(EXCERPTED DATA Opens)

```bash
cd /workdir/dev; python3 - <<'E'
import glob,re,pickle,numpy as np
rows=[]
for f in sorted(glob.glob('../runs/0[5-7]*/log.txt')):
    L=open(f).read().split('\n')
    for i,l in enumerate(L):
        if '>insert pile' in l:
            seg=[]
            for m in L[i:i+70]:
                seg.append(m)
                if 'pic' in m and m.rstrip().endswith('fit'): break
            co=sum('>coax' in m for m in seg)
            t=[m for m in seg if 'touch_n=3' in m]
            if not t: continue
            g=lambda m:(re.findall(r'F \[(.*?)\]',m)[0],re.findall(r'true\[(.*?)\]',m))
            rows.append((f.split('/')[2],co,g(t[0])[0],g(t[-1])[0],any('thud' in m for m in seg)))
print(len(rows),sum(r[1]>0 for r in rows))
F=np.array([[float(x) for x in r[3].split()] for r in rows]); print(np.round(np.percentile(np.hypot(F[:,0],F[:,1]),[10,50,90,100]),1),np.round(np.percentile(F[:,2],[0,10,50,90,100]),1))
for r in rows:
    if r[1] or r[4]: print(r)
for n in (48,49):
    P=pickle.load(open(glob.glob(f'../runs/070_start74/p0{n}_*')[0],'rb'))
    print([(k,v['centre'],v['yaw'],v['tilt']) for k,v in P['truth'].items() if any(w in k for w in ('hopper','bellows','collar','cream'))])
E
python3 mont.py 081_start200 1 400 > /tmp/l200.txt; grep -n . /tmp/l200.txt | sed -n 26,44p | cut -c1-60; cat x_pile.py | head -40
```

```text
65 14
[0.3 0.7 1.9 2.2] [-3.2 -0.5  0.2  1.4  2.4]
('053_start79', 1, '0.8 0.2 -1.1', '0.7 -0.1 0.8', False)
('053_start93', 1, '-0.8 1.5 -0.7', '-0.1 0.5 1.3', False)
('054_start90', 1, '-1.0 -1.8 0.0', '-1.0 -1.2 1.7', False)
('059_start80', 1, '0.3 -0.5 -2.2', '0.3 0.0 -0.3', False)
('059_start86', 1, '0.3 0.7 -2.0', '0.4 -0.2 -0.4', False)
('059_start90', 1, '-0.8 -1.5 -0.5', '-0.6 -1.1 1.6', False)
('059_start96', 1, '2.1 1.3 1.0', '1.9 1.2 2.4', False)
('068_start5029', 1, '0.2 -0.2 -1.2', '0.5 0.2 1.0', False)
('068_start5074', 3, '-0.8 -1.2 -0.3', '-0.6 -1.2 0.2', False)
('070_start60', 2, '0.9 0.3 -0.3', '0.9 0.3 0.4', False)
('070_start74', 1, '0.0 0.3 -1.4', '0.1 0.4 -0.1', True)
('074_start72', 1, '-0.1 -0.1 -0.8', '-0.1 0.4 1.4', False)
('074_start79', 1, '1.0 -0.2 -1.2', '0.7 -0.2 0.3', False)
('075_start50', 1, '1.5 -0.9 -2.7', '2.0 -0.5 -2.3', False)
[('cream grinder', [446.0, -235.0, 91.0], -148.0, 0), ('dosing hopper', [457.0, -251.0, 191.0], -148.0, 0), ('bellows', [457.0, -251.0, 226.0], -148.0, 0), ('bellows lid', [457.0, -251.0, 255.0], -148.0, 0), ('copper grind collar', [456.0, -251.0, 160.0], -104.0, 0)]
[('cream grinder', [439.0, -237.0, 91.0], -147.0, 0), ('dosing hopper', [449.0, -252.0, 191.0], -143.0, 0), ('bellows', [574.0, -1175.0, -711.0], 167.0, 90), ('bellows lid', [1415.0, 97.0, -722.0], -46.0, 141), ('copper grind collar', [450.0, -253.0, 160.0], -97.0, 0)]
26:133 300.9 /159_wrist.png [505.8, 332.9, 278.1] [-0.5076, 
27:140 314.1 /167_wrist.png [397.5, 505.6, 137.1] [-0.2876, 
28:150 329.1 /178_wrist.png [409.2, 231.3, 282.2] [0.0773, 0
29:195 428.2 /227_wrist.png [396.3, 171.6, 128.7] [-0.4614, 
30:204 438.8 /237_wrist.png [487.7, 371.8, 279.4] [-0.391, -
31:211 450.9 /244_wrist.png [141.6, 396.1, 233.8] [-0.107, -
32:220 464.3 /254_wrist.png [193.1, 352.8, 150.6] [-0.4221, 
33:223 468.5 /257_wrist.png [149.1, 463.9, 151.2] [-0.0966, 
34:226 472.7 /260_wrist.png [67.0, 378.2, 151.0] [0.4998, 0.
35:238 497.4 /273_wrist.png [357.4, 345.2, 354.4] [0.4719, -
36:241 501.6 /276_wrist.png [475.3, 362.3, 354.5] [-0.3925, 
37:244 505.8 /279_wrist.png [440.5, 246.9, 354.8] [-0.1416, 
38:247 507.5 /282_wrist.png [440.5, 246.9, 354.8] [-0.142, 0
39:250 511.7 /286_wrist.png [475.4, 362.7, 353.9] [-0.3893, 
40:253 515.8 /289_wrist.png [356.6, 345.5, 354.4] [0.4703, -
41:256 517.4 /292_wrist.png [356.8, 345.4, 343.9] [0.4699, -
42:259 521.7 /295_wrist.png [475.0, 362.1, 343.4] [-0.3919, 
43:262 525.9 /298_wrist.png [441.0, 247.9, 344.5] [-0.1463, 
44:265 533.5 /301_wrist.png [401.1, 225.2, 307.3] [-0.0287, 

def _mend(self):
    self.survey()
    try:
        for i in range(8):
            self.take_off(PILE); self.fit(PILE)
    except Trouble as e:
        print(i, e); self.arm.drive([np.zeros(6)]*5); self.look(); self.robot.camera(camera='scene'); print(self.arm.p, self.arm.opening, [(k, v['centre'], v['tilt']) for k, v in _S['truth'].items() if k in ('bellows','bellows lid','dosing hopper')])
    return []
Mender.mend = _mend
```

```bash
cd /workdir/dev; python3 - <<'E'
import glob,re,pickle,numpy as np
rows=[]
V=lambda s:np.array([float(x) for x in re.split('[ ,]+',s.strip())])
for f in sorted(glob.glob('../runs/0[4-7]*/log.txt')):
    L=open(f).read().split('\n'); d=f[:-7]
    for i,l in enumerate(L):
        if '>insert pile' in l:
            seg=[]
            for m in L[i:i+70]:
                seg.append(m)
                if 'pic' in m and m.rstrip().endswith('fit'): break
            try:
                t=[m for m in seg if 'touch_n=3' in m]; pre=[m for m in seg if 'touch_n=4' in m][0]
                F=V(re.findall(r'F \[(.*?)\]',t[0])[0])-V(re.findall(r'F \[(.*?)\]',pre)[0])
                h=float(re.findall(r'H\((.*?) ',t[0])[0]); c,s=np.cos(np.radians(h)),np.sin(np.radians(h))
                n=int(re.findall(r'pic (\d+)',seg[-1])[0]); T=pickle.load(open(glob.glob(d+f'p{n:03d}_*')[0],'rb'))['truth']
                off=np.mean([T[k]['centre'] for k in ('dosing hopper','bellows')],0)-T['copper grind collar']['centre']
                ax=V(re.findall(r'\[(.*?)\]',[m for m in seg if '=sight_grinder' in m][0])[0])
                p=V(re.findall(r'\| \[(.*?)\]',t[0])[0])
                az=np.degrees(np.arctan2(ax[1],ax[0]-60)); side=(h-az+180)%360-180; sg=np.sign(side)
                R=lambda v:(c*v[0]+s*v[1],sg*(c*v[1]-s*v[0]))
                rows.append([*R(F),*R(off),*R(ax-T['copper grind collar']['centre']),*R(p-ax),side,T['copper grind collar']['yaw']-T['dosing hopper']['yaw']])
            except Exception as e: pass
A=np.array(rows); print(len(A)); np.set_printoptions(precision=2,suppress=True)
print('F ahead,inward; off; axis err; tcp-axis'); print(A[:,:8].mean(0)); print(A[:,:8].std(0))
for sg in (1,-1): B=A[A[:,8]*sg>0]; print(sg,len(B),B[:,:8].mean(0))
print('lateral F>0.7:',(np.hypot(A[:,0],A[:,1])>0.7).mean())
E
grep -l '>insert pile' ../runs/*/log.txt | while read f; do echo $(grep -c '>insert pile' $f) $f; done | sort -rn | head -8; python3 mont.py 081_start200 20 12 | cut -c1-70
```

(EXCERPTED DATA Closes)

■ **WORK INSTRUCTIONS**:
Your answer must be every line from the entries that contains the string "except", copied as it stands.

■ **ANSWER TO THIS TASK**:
    except Trouble as e:
            except Exception as e: pass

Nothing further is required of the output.